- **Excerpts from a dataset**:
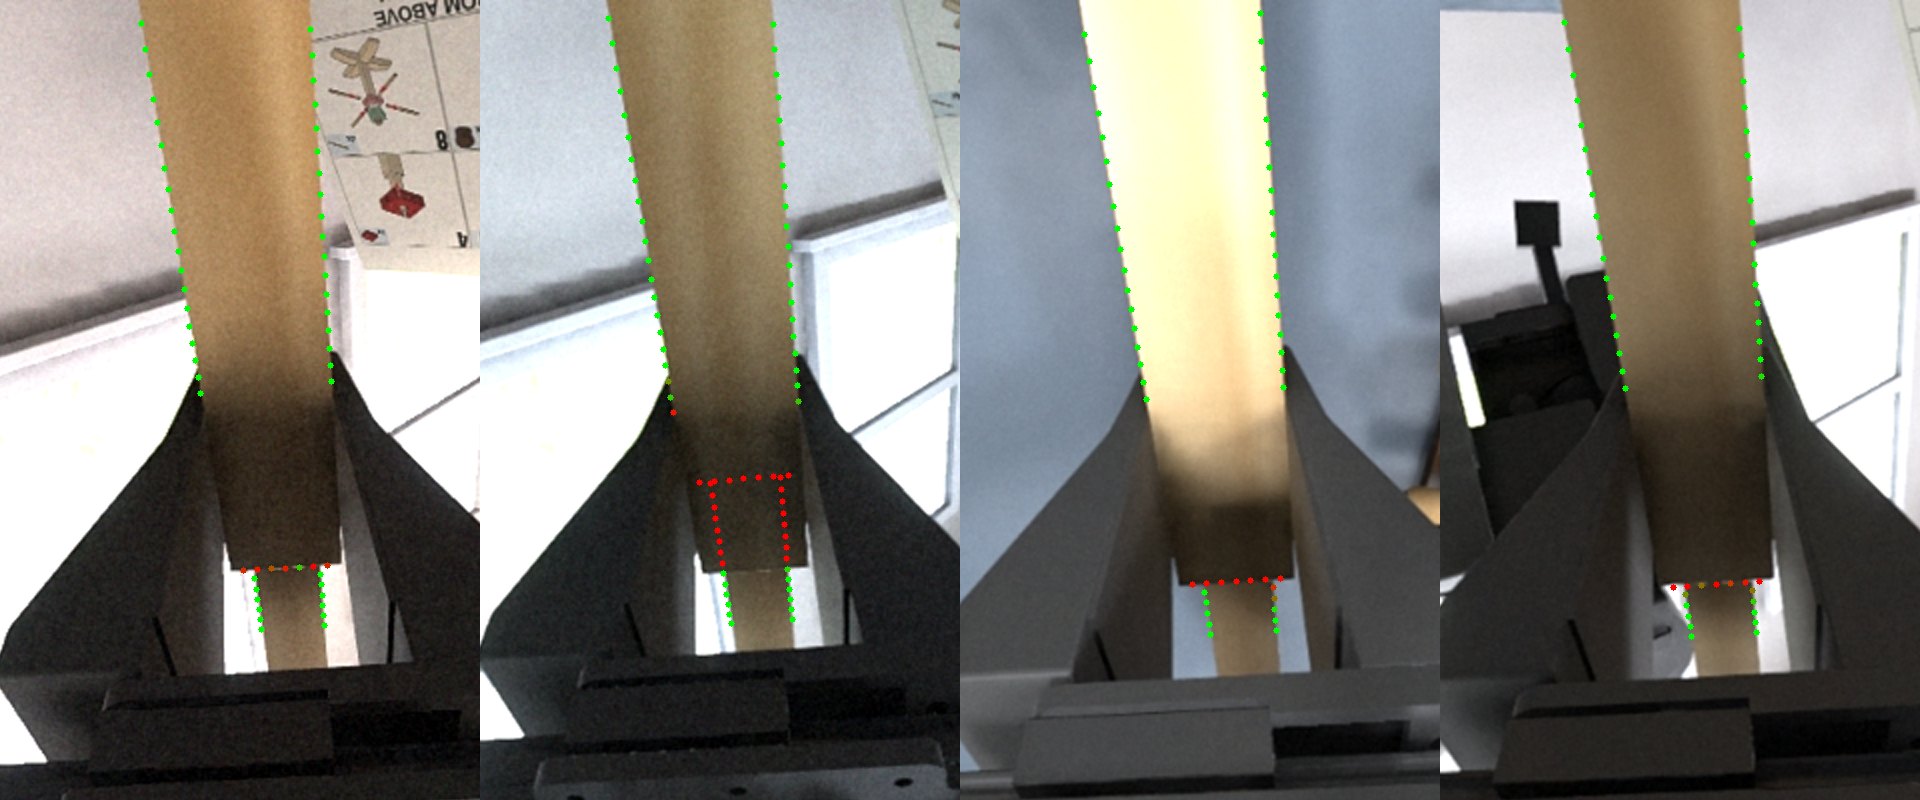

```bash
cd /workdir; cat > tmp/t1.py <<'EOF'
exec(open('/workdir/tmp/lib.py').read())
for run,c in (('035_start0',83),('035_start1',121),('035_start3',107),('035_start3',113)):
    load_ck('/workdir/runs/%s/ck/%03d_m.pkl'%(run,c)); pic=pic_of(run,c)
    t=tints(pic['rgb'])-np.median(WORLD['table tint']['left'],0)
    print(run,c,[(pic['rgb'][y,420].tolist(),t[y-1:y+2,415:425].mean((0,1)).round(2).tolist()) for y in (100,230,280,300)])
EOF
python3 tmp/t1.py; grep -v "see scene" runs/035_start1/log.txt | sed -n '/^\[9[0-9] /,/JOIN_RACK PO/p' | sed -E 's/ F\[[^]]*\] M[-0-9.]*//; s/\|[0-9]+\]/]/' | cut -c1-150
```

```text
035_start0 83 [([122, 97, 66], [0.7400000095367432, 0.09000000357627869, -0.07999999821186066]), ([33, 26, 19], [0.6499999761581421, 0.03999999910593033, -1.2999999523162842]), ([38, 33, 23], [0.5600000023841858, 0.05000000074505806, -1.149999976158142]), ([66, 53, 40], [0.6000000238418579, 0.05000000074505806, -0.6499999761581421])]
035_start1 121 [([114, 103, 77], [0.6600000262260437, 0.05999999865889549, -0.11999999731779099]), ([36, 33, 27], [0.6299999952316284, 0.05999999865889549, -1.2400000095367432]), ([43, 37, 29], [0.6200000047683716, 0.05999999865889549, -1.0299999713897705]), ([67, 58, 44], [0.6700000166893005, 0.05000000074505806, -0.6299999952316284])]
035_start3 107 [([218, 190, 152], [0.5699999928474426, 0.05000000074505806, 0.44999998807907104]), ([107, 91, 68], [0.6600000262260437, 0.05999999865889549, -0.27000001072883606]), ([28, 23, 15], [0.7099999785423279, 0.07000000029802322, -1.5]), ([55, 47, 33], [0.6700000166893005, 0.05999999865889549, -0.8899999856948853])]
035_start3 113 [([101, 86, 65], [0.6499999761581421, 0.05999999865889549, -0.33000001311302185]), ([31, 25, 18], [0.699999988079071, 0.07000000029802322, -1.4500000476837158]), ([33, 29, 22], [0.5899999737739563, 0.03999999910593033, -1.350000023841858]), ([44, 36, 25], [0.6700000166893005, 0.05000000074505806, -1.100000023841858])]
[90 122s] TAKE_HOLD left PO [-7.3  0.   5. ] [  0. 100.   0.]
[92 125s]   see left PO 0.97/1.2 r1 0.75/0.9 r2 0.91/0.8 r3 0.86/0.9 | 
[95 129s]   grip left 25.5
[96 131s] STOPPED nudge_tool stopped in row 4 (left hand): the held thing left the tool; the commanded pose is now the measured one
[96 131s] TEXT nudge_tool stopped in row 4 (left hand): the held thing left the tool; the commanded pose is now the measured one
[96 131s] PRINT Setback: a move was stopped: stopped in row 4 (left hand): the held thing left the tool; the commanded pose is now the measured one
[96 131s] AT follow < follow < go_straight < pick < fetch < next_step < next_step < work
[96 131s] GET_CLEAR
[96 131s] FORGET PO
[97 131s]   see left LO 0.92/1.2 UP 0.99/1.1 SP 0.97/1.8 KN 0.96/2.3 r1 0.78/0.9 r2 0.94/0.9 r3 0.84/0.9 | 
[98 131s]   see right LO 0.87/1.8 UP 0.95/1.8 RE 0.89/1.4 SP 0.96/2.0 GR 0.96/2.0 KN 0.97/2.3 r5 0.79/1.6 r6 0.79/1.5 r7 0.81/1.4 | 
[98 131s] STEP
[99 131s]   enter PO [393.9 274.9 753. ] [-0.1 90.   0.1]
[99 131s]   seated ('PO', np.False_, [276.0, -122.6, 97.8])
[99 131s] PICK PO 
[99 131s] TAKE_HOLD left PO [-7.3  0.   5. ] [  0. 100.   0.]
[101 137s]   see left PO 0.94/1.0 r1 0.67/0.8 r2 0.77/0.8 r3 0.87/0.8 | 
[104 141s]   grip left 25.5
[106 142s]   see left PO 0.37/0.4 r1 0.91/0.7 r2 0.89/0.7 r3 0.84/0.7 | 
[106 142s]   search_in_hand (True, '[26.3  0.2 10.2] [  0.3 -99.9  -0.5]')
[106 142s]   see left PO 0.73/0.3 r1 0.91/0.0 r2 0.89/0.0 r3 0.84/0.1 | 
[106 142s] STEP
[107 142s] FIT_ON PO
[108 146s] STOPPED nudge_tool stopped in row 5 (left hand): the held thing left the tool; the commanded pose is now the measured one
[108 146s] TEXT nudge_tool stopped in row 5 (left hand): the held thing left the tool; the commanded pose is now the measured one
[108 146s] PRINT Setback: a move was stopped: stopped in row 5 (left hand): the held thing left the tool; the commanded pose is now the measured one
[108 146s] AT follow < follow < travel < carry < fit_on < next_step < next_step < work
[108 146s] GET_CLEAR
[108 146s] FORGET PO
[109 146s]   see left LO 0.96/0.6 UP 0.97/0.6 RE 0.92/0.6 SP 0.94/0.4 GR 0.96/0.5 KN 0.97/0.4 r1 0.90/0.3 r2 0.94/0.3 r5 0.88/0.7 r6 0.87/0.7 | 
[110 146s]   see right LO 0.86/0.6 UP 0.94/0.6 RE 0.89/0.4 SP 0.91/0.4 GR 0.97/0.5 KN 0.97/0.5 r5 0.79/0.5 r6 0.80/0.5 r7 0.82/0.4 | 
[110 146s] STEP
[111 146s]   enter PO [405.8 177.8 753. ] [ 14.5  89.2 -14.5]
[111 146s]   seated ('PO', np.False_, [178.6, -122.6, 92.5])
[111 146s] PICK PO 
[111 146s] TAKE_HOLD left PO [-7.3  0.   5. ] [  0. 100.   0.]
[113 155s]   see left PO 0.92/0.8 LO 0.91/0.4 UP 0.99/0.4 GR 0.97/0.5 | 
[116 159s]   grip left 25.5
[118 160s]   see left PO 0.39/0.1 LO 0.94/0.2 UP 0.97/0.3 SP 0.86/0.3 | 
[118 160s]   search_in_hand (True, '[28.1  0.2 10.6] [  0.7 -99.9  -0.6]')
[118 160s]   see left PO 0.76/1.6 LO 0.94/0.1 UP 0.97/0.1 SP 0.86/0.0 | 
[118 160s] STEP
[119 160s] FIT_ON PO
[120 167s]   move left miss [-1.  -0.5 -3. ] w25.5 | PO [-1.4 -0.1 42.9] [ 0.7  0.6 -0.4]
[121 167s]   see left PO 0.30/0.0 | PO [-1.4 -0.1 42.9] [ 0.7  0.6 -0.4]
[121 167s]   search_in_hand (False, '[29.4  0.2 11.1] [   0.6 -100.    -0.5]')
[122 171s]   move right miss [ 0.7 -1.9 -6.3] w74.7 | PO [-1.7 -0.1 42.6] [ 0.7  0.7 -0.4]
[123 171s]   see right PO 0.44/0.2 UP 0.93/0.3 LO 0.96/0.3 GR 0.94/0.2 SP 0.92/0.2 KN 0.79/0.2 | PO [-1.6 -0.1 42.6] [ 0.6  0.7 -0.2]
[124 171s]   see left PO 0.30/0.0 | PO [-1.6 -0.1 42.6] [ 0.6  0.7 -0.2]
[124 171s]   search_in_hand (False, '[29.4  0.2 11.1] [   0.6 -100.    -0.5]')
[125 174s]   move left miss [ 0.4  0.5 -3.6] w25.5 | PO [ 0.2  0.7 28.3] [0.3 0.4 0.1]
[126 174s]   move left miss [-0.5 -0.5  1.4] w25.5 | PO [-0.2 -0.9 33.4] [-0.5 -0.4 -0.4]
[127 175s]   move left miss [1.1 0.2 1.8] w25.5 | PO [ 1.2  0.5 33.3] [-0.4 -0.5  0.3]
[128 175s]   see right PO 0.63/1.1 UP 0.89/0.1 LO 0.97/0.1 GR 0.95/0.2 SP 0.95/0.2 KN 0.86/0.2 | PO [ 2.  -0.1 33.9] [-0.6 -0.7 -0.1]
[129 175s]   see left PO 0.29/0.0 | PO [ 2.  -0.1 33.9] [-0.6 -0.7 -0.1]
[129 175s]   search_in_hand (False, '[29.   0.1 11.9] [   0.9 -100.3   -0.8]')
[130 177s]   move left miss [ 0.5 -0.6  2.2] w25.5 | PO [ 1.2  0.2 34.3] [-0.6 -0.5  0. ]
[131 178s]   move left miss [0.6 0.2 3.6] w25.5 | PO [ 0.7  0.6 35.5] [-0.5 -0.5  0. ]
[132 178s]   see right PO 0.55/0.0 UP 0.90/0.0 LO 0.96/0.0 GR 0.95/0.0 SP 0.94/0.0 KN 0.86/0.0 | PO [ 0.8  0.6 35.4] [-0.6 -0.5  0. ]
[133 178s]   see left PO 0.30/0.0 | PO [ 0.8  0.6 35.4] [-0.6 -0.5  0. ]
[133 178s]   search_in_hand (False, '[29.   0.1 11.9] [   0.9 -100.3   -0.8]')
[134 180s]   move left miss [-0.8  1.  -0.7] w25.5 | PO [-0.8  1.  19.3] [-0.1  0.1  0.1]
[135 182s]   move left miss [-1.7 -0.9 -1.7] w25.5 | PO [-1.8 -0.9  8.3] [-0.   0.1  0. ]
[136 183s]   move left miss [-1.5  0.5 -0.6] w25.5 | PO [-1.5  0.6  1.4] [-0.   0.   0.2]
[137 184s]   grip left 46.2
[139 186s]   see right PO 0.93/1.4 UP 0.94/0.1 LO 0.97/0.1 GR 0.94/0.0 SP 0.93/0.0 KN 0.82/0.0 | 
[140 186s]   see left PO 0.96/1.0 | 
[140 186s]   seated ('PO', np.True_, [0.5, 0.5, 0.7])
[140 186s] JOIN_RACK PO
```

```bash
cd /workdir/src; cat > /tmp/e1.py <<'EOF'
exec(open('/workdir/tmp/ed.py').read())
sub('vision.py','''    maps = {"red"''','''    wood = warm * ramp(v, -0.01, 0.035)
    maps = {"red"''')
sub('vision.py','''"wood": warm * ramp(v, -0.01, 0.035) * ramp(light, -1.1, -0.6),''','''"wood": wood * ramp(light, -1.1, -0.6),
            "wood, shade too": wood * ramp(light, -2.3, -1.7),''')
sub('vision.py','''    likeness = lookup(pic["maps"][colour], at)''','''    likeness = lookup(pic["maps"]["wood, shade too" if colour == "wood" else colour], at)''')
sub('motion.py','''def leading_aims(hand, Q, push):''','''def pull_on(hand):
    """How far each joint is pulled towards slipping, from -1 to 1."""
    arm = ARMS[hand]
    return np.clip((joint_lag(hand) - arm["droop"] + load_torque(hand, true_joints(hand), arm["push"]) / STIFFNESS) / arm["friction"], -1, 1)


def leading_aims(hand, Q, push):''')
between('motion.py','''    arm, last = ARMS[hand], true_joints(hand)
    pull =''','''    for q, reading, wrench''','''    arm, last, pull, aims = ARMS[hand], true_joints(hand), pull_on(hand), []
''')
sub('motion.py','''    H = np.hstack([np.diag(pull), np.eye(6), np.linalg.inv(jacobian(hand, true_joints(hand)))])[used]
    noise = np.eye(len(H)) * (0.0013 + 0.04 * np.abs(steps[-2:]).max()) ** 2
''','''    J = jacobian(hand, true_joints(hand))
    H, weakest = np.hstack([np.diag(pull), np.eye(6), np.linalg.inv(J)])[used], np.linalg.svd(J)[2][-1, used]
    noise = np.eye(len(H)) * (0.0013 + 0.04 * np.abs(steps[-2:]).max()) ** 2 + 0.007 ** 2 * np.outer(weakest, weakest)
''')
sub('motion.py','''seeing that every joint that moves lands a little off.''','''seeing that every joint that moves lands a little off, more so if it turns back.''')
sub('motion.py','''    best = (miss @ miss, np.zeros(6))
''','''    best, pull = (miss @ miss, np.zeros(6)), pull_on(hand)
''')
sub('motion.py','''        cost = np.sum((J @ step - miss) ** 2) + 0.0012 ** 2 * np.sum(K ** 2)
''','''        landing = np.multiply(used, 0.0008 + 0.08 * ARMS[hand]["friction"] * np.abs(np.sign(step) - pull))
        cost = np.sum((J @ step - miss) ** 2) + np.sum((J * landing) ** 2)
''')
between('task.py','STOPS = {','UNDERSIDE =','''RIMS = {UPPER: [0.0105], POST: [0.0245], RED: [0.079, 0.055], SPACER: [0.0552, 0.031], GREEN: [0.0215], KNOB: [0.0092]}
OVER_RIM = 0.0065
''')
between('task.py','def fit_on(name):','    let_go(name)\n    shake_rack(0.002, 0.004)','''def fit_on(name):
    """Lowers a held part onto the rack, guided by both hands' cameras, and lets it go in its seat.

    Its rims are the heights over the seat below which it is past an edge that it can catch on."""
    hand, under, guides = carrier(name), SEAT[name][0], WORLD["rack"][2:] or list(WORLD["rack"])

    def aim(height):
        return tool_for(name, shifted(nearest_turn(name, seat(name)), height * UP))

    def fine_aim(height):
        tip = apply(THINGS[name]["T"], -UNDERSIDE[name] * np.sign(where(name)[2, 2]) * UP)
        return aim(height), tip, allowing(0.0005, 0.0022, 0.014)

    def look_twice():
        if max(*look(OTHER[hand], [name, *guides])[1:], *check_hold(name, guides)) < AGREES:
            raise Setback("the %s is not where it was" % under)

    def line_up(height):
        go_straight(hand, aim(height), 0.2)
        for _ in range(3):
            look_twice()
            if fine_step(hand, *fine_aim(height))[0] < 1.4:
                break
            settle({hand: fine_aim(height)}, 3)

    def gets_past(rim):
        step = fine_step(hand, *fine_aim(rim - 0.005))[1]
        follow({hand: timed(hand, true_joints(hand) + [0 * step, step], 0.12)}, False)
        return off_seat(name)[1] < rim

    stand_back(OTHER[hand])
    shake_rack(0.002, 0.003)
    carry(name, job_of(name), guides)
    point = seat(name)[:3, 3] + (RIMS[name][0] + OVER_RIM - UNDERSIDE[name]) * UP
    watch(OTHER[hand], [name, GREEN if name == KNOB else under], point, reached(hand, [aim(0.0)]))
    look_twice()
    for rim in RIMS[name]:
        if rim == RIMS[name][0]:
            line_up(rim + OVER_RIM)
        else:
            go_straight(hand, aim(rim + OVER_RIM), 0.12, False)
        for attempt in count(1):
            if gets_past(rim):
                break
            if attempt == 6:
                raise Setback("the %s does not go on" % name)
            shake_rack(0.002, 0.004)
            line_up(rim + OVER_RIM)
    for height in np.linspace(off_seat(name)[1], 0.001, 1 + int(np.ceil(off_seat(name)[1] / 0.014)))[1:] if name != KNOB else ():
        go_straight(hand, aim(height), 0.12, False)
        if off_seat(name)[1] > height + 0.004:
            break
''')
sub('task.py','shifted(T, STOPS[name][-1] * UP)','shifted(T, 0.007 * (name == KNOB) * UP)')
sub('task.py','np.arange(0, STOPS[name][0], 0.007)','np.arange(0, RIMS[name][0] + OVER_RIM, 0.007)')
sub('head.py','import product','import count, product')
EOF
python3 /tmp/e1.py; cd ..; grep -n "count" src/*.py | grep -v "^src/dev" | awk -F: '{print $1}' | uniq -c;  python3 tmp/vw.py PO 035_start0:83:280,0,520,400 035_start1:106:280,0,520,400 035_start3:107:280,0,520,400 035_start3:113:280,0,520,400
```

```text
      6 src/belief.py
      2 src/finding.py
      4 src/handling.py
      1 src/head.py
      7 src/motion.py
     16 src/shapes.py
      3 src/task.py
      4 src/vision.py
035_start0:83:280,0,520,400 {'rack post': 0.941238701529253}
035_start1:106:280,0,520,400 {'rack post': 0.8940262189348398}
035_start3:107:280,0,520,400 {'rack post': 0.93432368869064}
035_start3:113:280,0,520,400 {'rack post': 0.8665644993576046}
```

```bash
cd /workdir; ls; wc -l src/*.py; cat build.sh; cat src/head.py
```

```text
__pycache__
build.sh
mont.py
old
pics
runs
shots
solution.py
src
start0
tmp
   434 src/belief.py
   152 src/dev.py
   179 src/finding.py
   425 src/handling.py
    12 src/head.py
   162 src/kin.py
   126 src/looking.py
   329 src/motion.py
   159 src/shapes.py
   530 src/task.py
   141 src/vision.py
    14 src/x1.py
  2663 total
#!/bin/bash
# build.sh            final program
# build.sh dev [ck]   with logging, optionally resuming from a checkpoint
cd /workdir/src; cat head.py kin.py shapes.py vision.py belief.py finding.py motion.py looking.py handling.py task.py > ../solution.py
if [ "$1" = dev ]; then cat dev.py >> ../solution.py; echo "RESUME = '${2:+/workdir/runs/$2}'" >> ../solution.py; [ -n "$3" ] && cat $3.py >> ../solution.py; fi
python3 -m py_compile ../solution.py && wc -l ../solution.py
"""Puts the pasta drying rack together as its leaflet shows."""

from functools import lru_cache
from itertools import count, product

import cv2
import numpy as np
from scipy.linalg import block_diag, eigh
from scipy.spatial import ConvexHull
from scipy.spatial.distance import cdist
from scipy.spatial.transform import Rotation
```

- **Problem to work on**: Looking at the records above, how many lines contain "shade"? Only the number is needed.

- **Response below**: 2